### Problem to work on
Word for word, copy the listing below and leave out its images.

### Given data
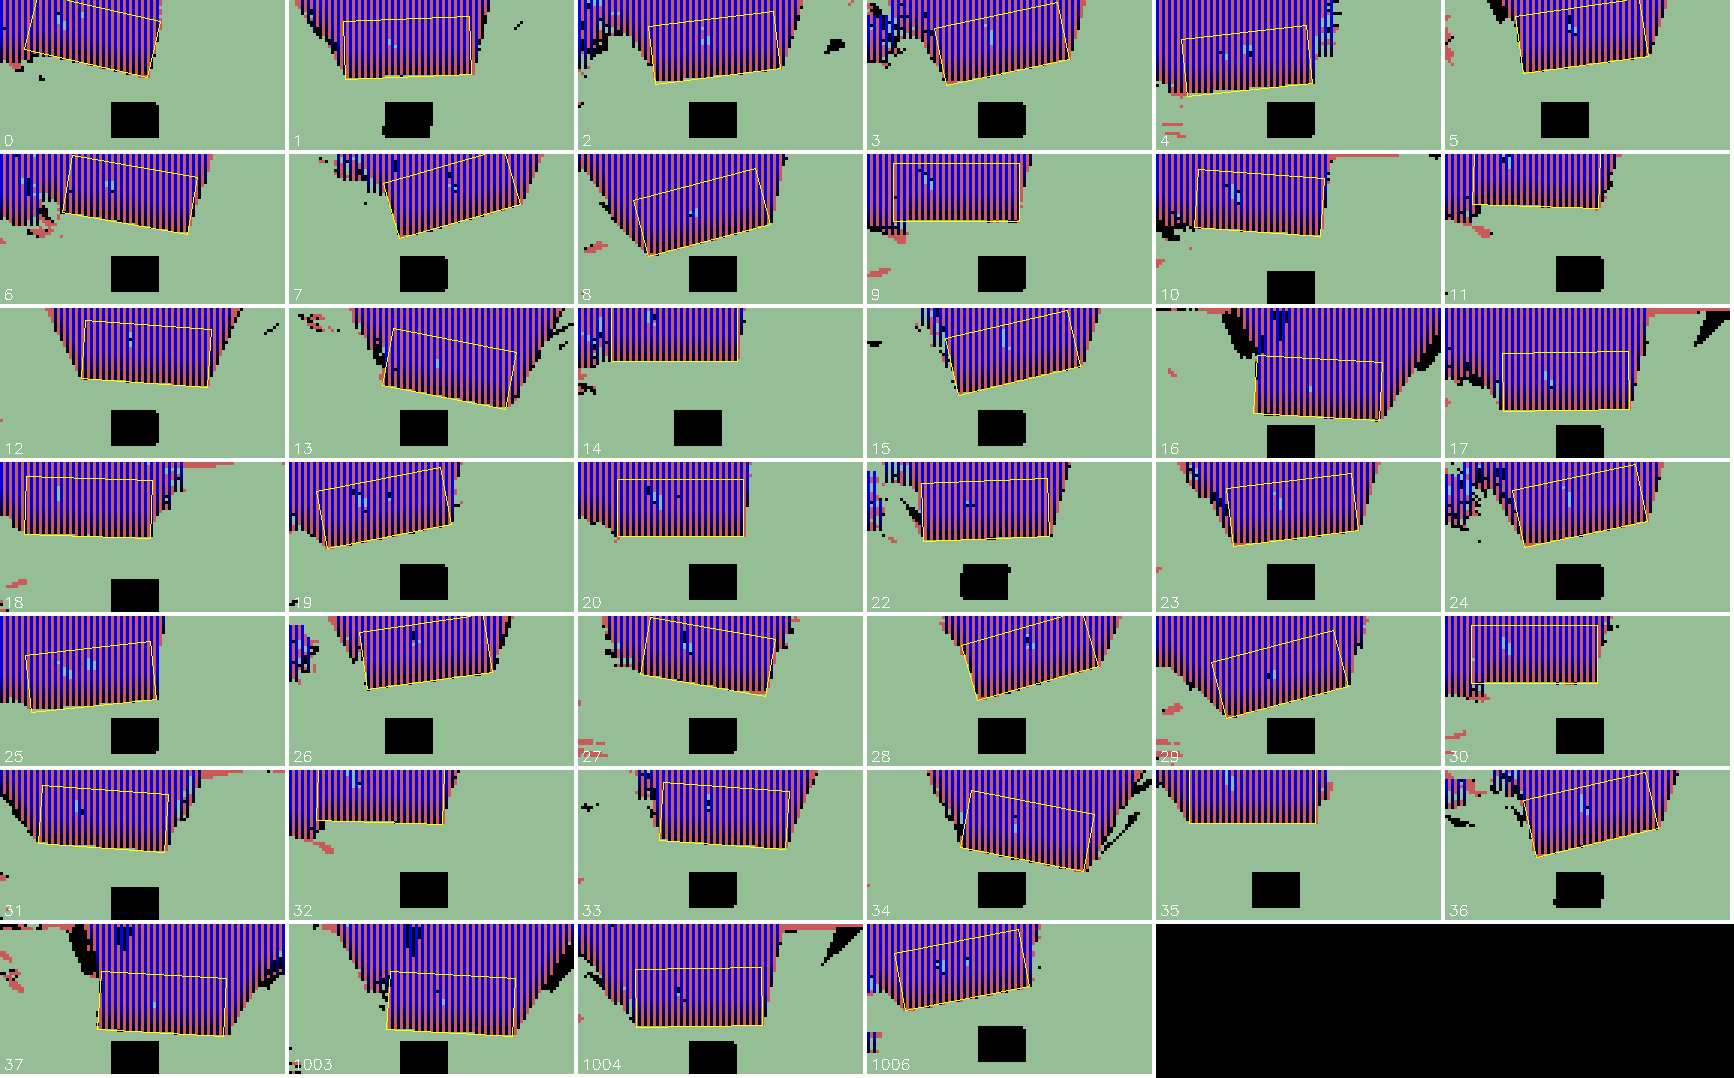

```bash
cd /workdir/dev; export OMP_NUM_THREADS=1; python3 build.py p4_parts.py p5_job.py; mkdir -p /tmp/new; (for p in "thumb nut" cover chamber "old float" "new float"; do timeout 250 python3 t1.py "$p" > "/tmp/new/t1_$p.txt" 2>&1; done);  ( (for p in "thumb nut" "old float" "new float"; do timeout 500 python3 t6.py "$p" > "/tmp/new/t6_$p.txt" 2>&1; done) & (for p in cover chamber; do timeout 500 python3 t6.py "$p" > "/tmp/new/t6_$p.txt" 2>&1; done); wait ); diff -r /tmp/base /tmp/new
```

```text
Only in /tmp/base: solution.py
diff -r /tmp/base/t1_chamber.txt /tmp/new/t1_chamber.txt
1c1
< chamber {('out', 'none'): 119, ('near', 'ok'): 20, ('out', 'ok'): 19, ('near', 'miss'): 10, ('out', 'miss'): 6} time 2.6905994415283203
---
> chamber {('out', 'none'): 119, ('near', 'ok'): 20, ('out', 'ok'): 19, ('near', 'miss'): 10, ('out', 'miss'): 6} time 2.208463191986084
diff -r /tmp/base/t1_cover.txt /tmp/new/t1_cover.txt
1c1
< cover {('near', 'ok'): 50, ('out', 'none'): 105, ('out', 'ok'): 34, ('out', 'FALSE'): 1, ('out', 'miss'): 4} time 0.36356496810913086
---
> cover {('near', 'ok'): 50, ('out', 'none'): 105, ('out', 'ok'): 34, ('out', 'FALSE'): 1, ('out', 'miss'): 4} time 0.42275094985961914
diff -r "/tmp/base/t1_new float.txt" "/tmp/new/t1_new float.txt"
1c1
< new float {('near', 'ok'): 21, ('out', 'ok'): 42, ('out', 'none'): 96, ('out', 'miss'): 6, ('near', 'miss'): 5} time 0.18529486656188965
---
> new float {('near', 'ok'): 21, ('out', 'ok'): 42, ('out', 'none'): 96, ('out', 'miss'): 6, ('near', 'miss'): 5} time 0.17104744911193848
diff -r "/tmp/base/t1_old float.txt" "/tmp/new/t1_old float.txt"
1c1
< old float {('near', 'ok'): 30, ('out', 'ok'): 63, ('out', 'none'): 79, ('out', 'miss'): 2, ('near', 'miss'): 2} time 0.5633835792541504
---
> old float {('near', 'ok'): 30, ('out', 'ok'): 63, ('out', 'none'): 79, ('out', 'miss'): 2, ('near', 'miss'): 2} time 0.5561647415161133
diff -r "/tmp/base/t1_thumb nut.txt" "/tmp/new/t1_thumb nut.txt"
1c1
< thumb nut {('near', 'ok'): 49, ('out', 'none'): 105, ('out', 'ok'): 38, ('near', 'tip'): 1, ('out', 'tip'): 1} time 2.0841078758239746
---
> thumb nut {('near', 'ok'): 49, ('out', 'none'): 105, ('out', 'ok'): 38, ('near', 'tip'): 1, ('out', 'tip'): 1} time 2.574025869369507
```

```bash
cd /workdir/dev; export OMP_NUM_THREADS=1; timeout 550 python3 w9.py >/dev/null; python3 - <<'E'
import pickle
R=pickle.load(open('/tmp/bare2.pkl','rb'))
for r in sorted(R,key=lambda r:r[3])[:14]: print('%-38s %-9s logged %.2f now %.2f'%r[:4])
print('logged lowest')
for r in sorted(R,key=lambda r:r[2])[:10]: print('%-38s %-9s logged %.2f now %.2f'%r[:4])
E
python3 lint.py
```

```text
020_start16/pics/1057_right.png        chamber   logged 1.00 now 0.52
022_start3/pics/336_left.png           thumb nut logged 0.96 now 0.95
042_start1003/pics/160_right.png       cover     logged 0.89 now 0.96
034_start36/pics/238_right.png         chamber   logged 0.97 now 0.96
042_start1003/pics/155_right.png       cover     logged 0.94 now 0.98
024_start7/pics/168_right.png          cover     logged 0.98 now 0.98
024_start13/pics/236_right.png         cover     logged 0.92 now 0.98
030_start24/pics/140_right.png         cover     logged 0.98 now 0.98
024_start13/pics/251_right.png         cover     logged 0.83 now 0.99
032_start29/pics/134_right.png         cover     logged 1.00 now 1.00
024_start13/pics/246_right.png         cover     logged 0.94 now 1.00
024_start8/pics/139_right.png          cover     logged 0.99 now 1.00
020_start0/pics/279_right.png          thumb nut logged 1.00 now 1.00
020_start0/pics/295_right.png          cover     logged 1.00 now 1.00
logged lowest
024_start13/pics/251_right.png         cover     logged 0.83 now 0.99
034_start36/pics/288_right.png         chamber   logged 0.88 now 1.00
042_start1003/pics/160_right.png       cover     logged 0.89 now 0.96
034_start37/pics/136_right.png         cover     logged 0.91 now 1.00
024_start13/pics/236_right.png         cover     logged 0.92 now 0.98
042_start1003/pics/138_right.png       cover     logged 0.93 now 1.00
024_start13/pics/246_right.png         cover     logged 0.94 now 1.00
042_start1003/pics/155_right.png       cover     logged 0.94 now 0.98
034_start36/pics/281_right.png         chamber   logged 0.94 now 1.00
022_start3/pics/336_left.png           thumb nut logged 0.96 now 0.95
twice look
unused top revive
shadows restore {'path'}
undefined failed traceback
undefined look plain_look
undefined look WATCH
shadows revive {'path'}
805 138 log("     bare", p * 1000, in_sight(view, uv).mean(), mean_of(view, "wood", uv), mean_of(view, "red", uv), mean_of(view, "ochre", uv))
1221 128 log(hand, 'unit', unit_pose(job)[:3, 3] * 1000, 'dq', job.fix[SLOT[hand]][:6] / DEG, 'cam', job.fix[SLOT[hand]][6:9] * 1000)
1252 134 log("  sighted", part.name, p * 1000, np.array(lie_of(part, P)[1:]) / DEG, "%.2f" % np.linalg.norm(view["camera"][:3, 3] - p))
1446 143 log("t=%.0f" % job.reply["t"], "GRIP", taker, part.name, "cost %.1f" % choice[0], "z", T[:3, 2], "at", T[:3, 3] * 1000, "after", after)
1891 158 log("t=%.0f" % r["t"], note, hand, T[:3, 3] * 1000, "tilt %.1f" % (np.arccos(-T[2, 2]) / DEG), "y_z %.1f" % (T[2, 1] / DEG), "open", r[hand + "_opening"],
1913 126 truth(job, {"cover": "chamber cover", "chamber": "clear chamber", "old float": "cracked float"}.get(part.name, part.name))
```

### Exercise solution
```bash
cd /workdir/dev; export OMP_NUM_THREADS=1; python3 build.py p4_parts.py p5_job.py; mkdir -p /tmp/new; (for p in "thumb nut" cover chamber "old float" "new float"; do timeout 250 python3 t1.py "$p" > "/tmp/new/t1_$p.txt" 2>&1; done);  ( (for p in "thumb nut" "old float" "new float"; do timeout 500 python3 t6.py "$p" > "/tmp/new/t6_$p.txt" 2>&1; done) & (for p in cover chamber; do timeout 500 python3 t6.py "$p" > "/tmp/new/t6_$p.txt" 2>&1; done); wait ); diff -r /tmp/base /tmp/new
```

```text
Only in /tmp/base: solution.py
diff -r /tmp/base/t1_chamber.txt /tmp/new/t1_chamber.txt
1c1
< chamber {('out', 'none'): 119, ('near', 'ok'): 20, ('out', 'ok'): 19, ('near', 'miss'): 10, ('out', 'miss'): 6} time 2.6905994415283203
---
> chamber {('out', 'none'): 119, ('near', 'ok'): 20, ('out', 'ok'): 19, ('near', 'miss'): 10, ('out', 'miss'): 6} time 2.208463191986084
diff -r /tmp/base/t1_cover.txt /tmp/new/t1_cover.txt
1c1
< cover {('near', 'ok'): 50, ('out', 'none'): 105, ('out', 'ok'): 34, ('out', 'FALSE'): 1, ('out', 'miss'): 4} time 0.36356496810913086
---
> cover {('near', 'ok'): 50, ('out', 'none'): 105, ('out', 'ok'): 34, ('out', 'FALSE'): 1, ('out', 'miss'): 4} time 0.42275094985961914
diff -r "/tmp/base/t1_new float.txt" "/tmp/new/t1_new float.txt"
1c1
< new float {('near', 'ok'): 21, ('out', 'ok'): 42, ('out', 'none'): 96, ('out', 'miss'): 6, ('near', 'miss'): 5} time 0.18529486656188965
---
> new float {('near', 'ok'): 21, ('out', 'ok'): 42, ('out', 'none'): 96, ('out', 'miss'): 6, ('near', 'miss'): 5} time 0.17104744911193848
diff -r "/tmp/base/t1_old float.txt" "/tmp/new/t1_old float.txt"
1c1
< old float {('near', 'ok'): 30, ('out', 'ok'): 63, ('out', 'none'): 79, ('out', 'miss'): 2, ('near', 'miss'): 2} time 0.5633835792541504
---
> old float {('near', 'ok'): 30, ('out', 'ok'): 63, ('out', 'none'): 79, ('out', 'miss'): 2, ('near', 'miss'): 2} time 0.5561647415161133
diff -r "/tmp/base/t1_thumb nut.txt" "/tmp/new/t1_thumb nut.txt"
1c1
< thumb nut {('near', 'ok'): 49, ('out', 'none'): 105, ('out', 'ok'): 38, ('near', 'tip'): 1, ('out', 'tip'): 1} time 2.0841078758239746
---
> thumb nut {('near', 'ok'): 49, ('out', 'none'): 105, ('out', 'ok'): 38, ('near', 'tip'): 1, ('out', 'tip'): 1} time 2.574025869369507
```

```bash
cd /workdir/dev; export OMP_NUM_THREADS=1; timeout 550 python3 w9.py >/dev/null; python3 - <<'E'
import pickle
R=pickle.load(open('/tmp/bare2.pkl','rb'))
for r in sorted(R,key=lambda r:r[3])[:14]: print('%-38s %-9s logged %.2f now %.2f'%r[:4])
print('logged lowest')
for r in sorted(R,key=lambda r:r[2])[:10]: print('%-38s %-9s logged %.2f now %.2f'%r[:4])
E
python3 lint.py
```

```text
020_start16/pics/1057_right.png        chamber   logged 1.00 now 0.52
022_start3/pics/336_left.png           thumb nut logged 0.96 now 0.95
042_start1003/pics/160_right.png       cover     logged 0.89 now 0.96
034_start36/pics/238_right.png         chamber   logged 0.97 now 0.96
042_start1003/pics/155_right.png       cover     logged 0.94 now 0.98
024_start7/pics/168_right.png          cover     logged 0.98 now 0.98
024_start13/pics/236_right.png         cover     logged 0.92 now 0.98
030_start24/pics/140_right.png         cover     logged 0.98 now 0.98
024_start13/pics/251_right.png         cover     logged 0.83 now 0.99
032_start29/pics/134_right.png         cover     logged 1.00 now 1.00
024_start13/pics/246_right.png         cover     logged 0.94 now 1.00
024_start8/pics/139_right.png          cover     logged 0.99 now 1.00
020_start0/pics/279_right.png          thumb nut logged 1.00 now 1.00
020_start0/pics/295_right.png          cover     logged 1.00 now 1.00
logged lowest
024_start13/pics/251_right.png         cover     logged 0.83 now 0.99
034_start36/pics/288_right.png         chamber   logged 0.88 now 1.00
042_start1003/pics/160_right.png       cover     logged 0.89 now 0.96
034_start37/pics/136_right.png         cover     logged 0.91 now 1.00
024_start13/pics/236_right.png         cover     logged 0.92 now 0.98
042_start1003/pics/138_right.png       cover     logged 0.93 now 1.00
024_start13/pics/246_right.png         cover     logged 0.94 now 1.00
042_start1003/pics/155_right.png       cover     logged 0.94 now 0.98
034_start36/pics/281_right.png         chamber   logged 0.94 now 1.00
022_start3/pics/336_left.png           thumb nut logged 0.96 now 0.95
twice look
unused top revive
shadows restore {'path'}
undefined failed traceback
undefined look plain_look
undefined look WATCH
shadows revive {'path'}
805 138 log("     bare", p * 1000, in_sight(view, uv).mean(), mean_of(view, "wood", uv), mean_of(view, "red", uv), mean_of(view, "ochre", uv))
1221 128 log(hand, 'unit', unit_pose(job)[:3, 3] * 1000, 'dq', job.fix[SLOT[hand]][:6] / DEG, 'cam', job.fix[SLOT[hand]][6:9] * 1000)
1252 134 log("  sighted", part.name, p * 1000, np.array(lie_of(part, P)[1:]) / DEG, "%.2f" % np.linalg.norm(view["camera"][:3, 3] - p))
1446 143 log("t=%.0f" % job.reply["t"], "GRIP", taker, part.name, "cost %.1f" % choice[0], "z", T[:3, 2], "at", T[:3, 3] * 1000, "after", after)
1891 158 log("t=%.0f" % r["t"], note, hand, T[:3, 3] * 1000, "tilt %.1f" % (np.arccos(-T[2, 2]) / DEG), "y_z %.1f" % (T[2, 1] / DEG), "open", r[hand + "_opening"],
1913 126 truth(job, {"cover": "chamber cover", "chamber": "clear chamber", "old float": "cracked float"}.get(part.name, part.name))
```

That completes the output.